A COMPARATIVE STUDY OF HYPERON EQUATIONS OF STATE IN SUPERNOVA SIMULATIONS

A comparative study of the. hyperon equations of state of Banik, Hempel and Banyopadhyay (BHB), Banik et al., and Shen et al. (denoted as HShen Lambda) for core-collapse supernova (CCSN) simulations is carried out in this work. The dynamical evolution of a protoneutron star (PNS) into a black hole is investigated in CCSN simulations in the general relativistic one-dimensional code using the BHB Lambda phi and HShen Lambda equation of state (EOS) tables and different progenitor models from Woosley & Heger. Radial profiles of the mass fractions of baryons, the density, as well as the temperature in the PNS at different moments in time, are compared for both EOS tables.
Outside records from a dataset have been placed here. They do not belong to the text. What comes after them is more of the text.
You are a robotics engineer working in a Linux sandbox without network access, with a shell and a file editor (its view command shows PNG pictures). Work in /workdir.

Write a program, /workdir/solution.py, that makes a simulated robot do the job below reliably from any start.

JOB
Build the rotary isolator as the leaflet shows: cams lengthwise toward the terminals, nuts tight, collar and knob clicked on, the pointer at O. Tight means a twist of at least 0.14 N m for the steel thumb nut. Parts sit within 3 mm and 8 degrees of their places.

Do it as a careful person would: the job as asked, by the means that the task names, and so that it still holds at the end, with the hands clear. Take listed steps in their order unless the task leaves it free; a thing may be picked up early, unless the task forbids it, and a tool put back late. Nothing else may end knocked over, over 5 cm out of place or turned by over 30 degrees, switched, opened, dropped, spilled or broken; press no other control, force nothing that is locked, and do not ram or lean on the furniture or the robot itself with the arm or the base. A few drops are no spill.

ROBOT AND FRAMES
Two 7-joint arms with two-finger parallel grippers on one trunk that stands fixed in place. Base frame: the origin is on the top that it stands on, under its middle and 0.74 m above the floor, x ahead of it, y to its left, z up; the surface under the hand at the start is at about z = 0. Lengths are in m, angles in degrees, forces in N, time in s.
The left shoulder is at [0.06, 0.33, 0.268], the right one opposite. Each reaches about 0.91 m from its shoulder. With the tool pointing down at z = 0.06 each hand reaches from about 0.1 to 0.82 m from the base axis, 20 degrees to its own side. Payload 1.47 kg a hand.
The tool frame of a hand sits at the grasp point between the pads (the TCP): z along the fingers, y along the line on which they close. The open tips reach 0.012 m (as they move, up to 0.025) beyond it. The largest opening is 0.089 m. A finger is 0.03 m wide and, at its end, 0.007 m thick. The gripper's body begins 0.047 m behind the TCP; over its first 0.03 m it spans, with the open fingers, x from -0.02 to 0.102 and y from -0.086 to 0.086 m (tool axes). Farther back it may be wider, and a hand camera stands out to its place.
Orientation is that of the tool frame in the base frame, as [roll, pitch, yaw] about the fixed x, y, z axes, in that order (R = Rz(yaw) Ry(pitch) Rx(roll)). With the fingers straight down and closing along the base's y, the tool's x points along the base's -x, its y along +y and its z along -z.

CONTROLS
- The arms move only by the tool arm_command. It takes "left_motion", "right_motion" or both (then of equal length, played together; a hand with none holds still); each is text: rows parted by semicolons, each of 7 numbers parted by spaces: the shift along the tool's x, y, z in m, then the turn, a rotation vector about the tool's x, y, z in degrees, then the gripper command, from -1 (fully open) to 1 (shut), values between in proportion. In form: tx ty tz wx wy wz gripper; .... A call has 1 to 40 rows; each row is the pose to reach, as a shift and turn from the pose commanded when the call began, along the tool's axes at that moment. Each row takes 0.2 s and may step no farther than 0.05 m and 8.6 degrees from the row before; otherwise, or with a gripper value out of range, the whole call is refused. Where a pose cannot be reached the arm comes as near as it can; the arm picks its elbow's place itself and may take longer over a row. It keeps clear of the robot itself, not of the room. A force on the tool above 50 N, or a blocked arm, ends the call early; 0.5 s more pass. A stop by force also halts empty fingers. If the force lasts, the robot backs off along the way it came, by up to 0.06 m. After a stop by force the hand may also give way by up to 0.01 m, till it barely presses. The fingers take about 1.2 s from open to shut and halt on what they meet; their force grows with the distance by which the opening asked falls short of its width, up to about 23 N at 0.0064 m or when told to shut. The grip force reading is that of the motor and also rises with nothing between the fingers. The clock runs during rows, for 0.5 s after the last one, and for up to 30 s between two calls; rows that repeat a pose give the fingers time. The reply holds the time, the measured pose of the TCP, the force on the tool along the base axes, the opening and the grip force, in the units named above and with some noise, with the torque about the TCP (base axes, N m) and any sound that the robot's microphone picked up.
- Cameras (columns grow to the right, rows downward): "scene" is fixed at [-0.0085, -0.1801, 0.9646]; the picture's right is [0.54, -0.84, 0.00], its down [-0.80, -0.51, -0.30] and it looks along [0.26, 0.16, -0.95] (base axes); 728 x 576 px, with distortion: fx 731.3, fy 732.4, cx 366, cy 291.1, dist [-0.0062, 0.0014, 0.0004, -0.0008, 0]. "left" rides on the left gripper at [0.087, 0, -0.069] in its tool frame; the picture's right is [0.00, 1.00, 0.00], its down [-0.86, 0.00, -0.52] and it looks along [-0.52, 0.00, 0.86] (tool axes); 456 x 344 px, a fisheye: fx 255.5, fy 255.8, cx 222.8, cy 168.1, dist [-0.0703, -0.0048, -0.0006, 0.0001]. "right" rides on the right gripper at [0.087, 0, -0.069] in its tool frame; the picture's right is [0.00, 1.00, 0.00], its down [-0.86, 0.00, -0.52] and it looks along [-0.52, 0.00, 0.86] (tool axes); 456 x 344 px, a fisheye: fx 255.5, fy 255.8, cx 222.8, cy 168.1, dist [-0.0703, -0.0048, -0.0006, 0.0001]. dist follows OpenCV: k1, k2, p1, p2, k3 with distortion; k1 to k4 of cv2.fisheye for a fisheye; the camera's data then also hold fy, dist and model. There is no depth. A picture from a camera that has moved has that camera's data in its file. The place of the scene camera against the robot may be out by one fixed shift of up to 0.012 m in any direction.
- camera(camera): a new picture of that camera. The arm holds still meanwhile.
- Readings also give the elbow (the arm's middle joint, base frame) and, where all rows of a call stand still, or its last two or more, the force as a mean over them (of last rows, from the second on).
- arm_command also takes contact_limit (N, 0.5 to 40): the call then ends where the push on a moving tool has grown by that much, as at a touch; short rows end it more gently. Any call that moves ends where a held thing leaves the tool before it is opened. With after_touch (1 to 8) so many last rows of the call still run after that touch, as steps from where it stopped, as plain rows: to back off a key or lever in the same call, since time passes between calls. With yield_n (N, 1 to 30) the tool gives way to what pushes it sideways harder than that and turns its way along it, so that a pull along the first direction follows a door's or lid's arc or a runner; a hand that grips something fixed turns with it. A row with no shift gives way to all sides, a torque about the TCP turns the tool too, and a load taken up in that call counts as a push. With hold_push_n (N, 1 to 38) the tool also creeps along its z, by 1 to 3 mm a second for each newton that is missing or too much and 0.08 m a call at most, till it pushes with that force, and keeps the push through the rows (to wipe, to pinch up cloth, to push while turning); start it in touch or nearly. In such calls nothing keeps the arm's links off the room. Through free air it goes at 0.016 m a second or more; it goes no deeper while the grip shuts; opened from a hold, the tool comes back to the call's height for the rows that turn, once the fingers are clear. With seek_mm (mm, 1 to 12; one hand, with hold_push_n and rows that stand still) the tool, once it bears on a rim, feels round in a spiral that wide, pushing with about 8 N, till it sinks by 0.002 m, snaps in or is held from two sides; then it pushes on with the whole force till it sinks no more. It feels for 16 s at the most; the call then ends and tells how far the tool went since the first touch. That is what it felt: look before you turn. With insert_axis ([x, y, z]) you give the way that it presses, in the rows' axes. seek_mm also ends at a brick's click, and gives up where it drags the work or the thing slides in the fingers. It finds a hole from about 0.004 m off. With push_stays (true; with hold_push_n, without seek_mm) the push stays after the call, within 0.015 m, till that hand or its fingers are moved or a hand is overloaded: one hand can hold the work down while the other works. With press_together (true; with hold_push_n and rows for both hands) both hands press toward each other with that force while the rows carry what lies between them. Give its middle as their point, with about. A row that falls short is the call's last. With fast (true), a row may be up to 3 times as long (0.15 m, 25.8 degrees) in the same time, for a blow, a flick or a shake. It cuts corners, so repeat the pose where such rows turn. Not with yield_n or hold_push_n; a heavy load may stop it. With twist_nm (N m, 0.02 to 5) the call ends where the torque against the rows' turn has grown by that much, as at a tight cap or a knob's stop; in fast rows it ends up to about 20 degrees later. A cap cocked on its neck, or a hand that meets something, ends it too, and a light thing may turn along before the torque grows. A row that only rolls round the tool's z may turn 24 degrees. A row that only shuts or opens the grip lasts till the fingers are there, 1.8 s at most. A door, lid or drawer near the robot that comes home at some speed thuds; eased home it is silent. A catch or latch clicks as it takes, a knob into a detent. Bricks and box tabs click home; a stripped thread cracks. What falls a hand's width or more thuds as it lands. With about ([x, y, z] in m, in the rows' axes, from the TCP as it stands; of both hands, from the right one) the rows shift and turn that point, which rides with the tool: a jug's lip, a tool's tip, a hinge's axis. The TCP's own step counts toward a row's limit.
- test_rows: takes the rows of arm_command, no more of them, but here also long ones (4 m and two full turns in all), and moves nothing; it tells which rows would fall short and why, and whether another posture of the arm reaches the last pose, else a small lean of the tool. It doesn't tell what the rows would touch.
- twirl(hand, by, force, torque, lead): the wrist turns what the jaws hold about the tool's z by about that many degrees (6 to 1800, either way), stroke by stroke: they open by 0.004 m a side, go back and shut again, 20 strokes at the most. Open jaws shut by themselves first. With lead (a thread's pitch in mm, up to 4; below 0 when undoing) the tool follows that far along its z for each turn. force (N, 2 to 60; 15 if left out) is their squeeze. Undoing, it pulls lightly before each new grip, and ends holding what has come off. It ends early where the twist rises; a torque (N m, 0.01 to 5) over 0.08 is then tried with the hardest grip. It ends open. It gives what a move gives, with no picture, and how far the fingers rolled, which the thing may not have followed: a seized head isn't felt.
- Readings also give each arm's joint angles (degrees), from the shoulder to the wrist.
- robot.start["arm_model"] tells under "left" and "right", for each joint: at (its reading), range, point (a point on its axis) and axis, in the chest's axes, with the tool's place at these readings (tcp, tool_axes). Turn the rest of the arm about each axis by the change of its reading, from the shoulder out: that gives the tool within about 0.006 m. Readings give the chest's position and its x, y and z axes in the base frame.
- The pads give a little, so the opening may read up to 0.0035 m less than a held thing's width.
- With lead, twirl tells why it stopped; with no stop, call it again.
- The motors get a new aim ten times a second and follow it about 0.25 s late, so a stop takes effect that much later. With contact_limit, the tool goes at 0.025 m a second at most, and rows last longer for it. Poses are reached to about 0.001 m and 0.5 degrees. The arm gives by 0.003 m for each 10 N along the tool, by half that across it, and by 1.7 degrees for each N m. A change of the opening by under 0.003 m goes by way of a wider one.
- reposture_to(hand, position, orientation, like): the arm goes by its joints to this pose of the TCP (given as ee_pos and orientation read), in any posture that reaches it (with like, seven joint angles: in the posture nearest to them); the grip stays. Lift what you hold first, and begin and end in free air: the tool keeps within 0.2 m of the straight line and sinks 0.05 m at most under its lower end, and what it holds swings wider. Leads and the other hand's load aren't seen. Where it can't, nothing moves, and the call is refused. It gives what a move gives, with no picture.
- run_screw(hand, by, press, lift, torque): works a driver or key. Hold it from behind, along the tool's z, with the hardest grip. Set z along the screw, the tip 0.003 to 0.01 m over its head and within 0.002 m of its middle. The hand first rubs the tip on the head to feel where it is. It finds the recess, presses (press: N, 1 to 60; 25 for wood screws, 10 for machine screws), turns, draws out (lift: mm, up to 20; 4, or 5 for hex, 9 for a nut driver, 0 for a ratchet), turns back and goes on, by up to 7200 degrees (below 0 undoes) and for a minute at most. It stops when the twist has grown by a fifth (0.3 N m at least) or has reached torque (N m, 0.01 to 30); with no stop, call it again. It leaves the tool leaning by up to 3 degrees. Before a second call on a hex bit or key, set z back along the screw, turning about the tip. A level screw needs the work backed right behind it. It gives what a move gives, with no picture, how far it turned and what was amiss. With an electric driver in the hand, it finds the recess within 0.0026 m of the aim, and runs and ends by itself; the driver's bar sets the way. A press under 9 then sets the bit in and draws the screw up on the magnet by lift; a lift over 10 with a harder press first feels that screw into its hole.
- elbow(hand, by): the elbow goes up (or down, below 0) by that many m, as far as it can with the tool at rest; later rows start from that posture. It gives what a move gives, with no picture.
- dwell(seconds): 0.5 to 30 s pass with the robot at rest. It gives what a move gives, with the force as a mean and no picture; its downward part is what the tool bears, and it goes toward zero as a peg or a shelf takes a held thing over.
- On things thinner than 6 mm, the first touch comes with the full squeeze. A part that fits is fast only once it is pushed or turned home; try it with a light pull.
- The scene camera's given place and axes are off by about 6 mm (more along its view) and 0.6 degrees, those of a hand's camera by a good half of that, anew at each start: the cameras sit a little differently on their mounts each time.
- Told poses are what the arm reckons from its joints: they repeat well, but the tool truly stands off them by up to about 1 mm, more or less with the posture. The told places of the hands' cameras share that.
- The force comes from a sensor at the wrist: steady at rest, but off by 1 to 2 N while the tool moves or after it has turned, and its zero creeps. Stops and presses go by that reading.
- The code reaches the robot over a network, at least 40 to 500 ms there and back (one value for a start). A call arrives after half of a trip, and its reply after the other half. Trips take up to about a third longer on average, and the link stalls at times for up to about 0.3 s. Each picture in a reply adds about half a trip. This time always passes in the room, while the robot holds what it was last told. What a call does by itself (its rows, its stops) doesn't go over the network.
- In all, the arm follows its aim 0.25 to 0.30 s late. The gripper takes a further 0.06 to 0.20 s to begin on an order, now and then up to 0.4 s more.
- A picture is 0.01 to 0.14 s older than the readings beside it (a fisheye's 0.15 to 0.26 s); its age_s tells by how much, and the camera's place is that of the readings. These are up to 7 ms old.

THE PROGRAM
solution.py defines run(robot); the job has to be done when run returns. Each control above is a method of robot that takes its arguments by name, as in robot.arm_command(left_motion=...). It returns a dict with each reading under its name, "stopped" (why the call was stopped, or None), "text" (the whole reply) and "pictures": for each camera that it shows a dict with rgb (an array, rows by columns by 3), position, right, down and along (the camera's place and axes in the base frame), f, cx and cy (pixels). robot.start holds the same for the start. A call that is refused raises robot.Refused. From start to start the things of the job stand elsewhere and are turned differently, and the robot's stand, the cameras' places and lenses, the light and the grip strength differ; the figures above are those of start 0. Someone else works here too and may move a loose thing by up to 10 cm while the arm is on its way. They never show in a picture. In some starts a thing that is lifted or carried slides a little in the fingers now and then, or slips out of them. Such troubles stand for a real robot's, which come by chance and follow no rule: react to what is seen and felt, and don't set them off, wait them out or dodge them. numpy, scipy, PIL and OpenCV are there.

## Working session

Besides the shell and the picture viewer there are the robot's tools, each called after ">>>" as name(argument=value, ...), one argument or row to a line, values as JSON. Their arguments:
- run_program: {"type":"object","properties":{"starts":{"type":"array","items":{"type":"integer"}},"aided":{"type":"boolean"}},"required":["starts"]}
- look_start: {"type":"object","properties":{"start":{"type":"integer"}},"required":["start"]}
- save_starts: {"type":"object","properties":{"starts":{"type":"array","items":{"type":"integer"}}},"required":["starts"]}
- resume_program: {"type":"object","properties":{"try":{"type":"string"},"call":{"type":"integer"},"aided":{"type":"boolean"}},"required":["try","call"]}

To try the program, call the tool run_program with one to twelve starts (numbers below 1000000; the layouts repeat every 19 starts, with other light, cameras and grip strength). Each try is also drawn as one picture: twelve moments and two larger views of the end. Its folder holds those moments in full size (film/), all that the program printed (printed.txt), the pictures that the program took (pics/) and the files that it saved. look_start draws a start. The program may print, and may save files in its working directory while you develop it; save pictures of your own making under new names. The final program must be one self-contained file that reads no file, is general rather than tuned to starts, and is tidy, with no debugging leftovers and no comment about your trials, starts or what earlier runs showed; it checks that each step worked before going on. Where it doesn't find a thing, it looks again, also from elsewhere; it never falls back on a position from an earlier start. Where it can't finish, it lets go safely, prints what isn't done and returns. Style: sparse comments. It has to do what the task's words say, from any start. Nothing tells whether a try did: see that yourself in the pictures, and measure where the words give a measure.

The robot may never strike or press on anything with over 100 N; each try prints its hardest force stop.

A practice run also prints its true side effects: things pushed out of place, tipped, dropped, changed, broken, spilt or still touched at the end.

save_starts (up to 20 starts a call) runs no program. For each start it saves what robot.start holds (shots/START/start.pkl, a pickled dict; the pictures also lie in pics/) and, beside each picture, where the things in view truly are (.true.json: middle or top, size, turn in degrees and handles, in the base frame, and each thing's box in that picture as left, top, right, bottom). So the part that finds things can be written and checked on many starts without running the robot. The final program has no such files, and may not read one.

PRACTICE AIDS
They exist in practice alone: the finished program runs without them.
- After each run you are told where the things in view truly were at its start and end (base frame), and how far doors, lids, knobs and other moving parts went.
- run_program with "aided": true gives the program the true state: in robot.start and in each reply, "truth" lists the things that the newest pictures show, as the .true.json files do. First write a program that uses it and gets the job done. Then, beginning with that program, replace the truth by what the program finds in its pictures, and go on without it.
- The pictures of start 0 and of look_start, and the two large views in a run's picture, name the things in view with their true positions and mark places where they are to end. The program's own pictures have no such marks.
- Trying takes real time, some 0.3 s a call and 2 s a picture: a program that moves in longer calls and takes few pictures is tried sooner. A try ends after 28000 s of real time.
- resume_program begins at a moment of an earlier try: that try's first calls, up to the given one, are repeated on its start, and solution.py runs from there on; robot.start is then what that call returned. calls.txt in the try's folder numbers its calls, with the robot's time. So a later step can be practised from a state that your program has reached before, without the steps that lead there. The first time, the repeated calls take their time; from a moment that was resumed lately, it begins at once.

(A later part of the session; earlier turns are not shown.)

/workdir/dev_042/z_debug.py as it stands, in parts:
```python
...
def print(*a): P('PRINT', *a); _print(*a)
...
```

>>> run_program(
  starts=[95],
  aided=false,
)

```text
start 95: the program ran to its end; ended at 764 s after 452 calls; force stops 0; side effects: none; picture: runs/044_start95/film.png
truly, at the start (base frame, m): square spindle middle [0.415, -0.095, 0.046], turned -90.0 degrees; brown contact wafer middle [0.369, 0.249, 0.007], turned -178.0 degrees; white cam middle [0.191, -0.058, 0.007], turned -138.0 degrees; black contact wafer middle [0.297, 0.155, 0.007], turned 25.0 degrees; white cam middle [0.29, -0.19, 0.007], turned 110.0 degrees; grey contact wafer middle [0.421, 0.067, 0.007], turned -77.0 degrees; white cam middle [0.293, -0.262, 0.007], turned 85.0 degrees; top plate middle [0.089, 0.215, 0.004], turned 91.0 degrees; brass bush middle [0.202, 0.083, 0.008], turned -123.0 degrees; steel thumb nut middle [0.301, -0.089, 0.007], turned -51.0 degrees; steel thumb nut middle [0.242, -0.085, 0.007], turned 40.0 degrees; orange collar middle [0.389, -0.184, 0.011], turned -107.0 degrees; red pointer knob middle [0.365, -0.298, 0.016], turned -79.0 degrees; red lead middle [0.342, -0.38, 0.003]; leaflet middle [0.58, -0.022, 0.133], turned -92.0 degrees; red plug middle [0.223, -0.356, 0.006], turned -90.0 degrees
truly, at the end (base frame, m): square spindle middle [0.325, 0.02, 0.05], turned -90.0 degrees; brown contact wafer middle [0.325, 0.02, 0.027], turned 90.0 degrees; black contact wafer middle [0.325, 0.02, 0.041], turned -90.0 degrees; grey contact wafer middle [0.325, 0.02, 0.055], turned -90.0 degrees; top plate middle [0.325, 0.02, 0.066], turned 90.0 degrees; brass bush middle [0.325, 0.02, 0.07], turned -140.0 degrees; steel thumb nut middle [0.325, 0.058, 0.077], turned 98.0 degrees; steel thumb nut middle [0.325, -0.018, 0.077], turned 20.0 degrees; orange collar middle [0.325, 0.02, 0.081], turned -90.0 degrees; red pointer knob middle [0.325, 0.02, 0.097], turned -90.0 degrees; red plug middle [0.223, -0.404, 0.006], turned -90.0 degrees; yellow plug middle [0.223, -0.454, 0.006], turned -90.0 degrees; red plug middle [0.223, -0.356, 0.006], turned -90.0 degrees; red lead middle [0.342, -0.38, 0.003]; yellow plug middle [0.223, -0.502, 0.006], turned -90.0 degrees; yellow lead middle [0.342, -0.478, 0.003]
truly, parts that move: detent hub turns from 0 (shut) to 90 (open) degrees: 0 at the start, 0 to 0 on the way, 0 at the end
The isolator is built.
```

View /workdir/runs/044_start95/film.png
The behavior of the central density of the PNS with time is demonstrated for these two Lambda hyperon EOS tables and compared with their corresponding nuclear EOS tables. It is observed that the black hole formation time is higher in the BHB Lambda phi case than in the HShen Lambda EOS case for the entire set of progenitor models adopted here, because the repulsive Lambda-Lambda interaction makes the BHB Lambda phi EOS stiffer. Neutrino emission with the Lambda hyperon EOS ceases earlier than that of its nuclear counterpart. The long-duration evolution of the shock radius and the gravitational mass of the PNS after a successful supernova explosion with enhanced neutrino heating are studied with the BHB Lambda phi EOS and s20WH07 progenitor model. The PNS is found to remain stable for 4 s and might evolve into a cold neutron star.